Under Sec. 17 any person (including borrower), aggrieved by any of the measures referred to in sub-section (4) of section 13 taken by the secured creditor or his authorized officer under this Chapter, may prefer an appeal to the Debts Recovery tribunal having jurisdiction in the matter within forty-five days from the date on which such measure had been taken.

In one another case Mardia Chemicals Ltd., and others v. Union of India and others, wherein the Supreme Court held as follows:

It must be consider as to what forums or remedies are available to the borrower to ventilate his grievance. The Supreme Court in Mardia Chemicals Ltd., very clearly stated that before proceeding to take measures under Section 13(4) of the Act the borrower should be apprised of the reasons for not accepting their objections or points raised in their reply to the notice served upon them under Section 13(2) of the Act.

The observation made by the Supreme Court with respect to the reply has to be considered in the light of the challenge made by the borrower against taking drastic measures under Section 13(4) without an opportunity to submit their version. Therefore, the Supreme Court very categorically stated that before proceeding to take measures, the reply notice must be served. Parliament by prescribing a short period of seven days to give a reply, wanted the Banks to Act swiftly so on to enable them to take further proceedings under Section 13(4) of the Act. the Supreme Court also stated that reasons given by the Banks for not accepting the objections raised by the borrower would not be a ground to challenge the proceedings.

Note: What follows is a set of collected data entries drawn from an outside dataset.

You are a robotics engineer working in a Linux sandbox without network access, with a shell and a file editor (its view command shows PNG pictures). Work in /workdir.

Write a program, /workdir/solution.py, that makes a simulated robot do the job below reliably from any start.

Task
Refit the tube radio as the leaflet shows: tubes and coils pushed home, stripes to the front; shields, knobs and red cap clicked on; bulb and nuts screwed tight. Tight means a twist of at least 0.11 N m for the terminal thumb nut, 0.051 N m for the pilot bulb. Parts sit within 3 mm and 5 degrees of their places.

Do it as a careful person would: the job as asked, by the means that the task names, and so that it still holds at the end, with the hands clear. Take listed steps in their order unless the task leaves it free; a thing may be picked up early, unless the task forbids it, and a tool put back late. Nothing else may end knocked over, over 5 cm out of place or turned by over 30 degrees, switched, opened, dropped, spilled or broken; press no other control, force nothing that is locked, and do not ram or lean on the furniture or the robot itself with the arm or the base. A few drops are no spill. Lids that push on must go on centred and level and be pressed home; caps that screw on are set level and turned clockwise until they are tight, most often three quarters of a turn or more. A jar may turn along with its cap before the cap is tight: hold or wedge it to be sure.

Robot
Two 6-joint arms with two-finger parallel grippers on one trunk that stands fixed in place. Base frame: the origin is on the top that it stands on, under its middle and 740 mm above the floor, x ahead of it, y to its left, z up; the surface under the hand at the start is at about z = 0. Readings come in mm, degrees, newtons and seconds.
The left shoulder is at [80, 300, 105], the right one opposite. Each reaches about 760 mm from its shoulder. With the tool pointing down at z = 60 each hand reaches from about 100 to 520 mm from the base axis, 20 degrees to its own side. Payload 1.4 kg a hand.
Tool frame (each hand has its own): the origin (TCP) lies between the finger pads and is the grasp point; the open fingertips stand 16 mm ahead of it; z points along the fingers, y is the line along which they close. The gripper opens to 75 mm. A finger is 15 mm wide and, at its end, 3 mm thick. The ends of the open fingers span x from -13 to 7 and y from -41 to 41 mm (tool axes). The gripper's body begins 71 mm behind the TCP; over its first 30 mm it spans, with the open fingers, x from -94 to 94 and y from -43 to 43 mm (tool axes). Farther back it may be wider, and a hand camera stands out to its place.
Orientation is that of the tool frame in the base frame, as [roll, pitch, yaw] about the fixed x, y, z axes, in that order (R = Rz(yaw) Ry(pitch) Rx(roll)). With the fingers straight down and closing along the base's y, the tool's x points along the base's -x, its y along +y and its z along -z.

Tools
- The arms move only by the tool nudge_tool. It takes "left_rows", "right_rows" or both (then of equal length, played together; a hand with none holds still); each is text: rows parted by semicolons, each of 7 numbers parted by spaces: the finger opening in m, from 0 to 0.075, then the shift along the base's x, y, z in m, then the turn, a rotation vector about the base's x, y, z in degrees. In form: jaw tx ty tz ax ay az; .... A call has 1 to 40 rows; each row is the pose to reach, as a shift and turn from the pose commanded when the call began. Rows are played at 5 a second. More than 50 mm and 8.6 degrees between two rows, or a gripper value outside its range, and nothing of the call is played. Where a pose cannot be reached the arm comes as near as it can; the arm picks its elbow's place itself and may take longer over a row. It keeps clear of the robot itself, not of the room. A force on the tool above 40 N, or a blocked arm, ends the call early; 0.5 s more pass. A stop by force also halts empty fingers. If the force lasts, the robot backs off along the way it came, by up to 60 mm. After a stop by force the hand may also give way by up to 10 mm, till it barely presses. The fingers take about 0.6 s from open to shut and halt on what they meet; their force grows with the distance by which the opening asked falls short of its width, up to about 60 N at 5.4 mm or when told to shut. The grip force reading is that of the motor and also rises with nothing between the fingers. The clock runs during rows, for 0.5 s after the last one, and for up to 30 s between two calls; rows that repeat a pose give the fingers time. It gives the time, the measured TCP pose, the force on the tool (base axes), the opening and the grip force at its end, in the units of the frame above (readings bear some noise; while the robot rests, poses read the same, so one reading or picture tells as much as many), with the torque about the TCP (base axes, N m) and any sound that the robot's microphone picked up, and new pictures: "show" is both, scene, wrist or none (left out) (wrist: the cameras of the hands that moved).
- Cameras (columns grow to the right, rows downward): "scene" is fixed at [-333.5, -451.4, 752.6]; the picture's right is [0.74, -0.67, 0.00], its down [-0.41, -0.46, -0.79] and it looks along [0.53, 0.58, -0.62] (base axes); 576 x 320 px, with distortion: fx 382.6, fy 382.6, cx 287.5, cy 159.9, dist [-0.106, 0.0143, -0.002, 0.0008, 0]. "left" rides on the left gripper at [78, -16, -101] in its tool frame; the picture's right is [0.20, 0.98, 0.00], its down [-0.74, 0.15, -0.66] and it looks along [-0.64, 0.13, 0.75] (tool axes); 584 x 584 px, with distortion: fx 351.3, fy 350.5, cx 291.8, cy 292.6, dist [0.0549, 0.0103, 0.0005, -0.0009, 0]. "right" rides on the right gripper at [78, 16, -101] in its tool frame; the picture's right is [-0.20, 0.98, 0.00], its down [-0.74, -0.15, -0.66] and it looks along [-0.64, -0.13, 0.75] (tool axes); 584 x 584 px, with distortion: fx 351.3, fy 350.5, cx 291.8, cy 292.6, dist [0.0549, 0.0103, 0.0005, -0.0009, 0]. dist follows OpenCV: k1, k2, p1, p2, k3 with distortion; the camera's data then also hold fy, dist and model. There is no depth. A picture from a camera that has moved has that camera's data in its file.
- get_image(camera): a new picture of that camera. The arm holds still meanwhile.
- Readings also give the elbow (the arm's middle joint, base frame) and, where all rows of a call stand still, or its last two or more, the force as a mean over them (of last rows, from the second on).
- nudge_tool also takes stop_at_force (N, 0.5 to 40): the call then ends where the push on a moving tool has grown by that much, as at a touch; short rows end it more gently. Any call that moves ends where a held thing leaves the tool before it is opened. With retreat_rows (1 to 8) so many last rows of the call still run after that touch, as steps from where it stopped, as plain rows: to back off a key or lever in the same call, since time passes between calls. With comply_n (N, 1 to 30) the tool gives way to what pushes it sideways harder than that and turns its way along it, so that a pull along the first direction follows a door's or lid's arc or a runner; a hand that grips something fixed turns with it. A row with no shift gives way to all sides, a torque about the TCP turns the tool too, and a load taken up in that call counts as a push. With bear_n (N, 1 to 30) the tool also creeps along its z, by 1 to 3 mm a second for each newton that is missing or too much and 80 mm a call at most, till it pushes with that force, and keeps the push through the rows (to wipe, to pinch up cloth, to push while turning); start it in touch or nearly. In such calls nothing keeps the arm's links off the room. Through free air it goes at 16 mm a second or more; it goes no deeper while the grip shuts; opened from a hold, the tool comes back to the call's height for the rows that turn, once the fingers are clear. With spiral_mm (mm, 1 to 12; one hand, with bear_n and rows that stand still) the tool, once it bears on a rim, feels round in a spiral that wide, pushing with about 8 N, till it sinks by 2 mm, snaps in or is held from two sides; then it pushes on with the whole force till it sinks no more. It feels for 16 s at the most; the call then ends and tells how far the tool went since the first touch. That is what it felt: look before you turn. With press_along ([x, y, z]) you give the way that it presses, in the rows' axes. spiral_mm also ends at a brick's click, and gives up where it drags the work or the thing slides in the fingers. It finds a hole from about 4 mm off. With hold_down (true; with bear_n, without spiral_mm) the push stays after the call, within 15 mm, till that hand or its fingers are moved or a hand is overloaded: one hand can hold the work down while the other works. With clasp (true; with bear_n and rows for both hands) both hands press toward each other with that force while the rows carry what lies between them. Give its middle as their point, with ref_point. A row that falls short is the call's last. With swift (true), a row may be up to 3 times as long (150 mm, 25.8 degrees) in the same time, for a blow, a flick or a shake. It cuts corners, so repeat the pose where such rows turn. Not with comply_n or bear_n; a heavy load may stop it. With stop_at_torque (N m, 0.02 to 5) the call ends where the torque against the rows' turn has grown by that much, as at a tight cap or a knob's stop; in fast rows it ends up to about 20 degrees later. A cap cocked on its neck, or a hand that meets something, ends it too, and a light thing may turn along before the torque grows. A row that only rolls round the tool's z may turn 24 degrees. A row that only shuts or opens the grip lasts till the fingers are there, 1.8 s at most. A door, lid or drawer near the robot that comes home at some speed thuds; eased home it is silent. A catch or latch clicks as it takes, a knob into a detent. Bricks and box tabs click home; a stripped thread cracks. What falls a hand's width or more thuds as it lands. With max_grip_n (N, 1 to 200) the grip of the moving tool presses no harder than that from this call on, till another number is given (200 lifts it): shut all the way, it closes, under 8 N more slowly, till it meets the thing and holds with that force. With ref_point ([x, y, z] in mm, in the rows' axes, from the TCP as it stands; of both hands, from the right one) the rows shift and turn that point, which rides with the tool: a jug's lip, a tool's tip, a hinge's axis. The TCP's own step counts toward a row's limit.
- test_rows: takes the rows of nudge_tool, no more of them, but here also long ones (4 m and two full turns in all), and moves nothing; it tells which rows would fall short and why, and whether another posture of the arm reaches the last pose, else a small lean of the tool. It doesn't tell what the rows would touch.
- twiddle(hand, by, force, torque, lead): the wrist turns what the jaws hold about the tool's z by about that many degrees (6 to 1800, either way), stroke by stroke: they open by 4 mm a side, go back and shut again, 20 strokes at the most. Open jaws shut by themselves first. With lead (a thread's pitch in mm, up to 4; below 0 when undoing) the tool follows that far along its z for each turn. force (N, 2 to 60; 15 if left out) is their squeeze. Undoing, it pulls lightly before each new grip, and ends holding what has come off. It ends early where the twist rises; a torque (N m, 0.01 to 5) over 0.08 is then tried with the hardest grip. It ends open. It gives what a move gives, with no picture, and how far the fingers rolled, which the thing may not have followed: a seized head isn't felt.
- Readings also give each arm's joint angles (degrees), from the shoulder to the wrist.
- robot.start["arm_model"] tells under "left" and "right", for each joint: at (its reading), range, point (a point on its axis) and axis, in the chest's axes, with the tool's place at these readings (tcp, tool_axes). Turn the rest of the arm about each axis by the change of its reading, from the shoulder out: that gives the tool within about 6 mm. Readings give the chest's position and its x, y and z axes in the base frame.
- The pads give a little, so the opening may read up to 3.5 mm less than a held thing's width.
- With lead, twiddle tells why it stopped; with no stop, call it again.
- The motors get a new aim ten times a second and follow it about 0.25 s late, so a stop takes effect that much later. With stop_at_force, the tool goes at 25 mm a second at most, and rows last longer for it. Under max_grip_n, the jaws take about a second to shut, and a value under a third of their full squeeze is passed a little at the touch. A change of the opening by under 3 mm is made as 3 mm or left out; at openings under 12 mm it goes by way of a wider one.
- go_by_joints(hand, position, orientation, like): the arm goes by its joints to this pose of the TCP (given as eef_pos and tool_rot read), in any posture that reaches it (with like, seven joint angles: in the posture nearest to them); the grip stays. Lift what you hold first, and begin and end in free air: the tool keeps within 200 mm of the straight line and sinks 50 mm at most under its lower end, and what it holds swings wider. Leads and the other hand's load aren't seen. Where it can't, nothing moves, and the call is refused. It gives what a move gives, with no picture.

The Supreme Court further held that it is necessary to communicate the reason for not accepting the objections raised by the borrower in reply to notice under Section 13(2) of the Act. in the said case two substantial contentions were raised on behalf of the borrowers before the Supreme Court the first being the absence of an adjudicatory mechanism available to the borrowers and the second relates to the denial of an opportunity to state their case before issuance of a notice under Section 13(2) of SARFAESI Act. The Parliament wanted the Banks and Financial Institution to recover the dues after giving a reasonable opportunity to the borrowers.

Section 13(3-A) inserted by amending Act 30 of 2004 after the judgment of the Court in Mardia Chemicals (supra). in Transcoder. Union of India and another, wherein the Supreme Court has held that the borrower is permitted to make representation/objection to the secured creditor against classification of his account as NPA. He can also object to the amount due if so advised. Under Section 13(3-A), if the bank/FI comes to the conclusion that such objection is not acceptable, it shall communicate within one week the reasons for non-acceptance of the representative/objection. The scheme of sub-section (2). (3) And (3-A) of Section 13 of. NPA Act shows that the notice under Section 13(2) is not merely a show cause notice, it is a notice of demand.

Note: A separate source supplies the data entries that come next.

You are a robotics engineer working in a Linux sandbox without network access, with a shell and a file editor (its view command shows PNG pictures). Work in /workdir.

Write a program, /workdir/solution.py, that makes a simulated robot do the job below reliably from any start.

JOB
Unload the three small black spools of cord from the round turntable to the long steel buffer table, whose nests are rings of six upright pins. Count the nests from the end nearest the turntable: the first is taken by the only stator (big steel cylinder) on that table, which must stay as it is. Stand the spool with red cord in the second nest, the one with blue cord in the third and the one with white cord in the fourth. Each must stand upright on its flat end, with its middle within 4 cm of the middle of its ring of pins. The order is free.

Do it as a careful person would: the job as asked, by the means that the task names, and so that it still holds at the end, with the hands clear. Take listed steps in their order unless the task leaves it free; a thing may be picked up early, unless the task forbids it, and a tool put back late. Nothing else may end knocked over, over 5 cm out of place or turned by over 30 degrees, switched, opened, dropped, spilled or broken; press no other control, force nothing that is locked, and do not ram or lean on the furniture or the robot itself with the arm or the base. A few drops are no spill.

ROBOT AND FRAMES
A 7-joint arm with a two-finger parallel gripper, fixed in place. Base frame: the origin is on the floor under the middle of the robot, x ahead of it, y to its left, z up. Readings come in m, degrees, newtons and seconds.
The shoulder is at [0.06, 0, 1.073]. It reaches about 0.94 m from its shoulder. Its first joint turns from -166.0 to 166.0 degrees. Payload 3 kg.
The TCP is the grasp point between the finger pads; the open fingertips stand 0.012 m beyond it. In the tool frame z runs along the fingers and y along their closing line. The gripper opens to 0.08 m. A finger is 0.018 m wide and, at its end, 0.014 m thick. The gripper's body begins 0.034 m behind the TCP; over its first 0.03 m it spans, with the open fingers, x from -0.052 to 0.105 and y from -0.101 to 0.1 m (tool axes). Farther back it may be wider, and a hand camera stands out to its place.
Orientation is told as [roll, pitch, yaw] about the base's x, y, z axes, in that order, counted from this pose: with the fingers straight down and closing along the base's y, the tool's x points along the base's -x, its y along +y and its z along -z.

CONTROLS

The SARFAESI Act made for speedy recovery of the debts to the Banks and Financial Institutions. Section 13(3-A) is one such provision which mandates consideration of their objections. The borrowers must be in a position to know the reasons which made the Bank to reject their objections on proposals. Section 13(3-A) if considered in the light and in the factual background of the judgment in Mardia Chemicals Ltd., would lead to no other conclusion that the requirement of sending a reply within a period of one week is mandatory in nature.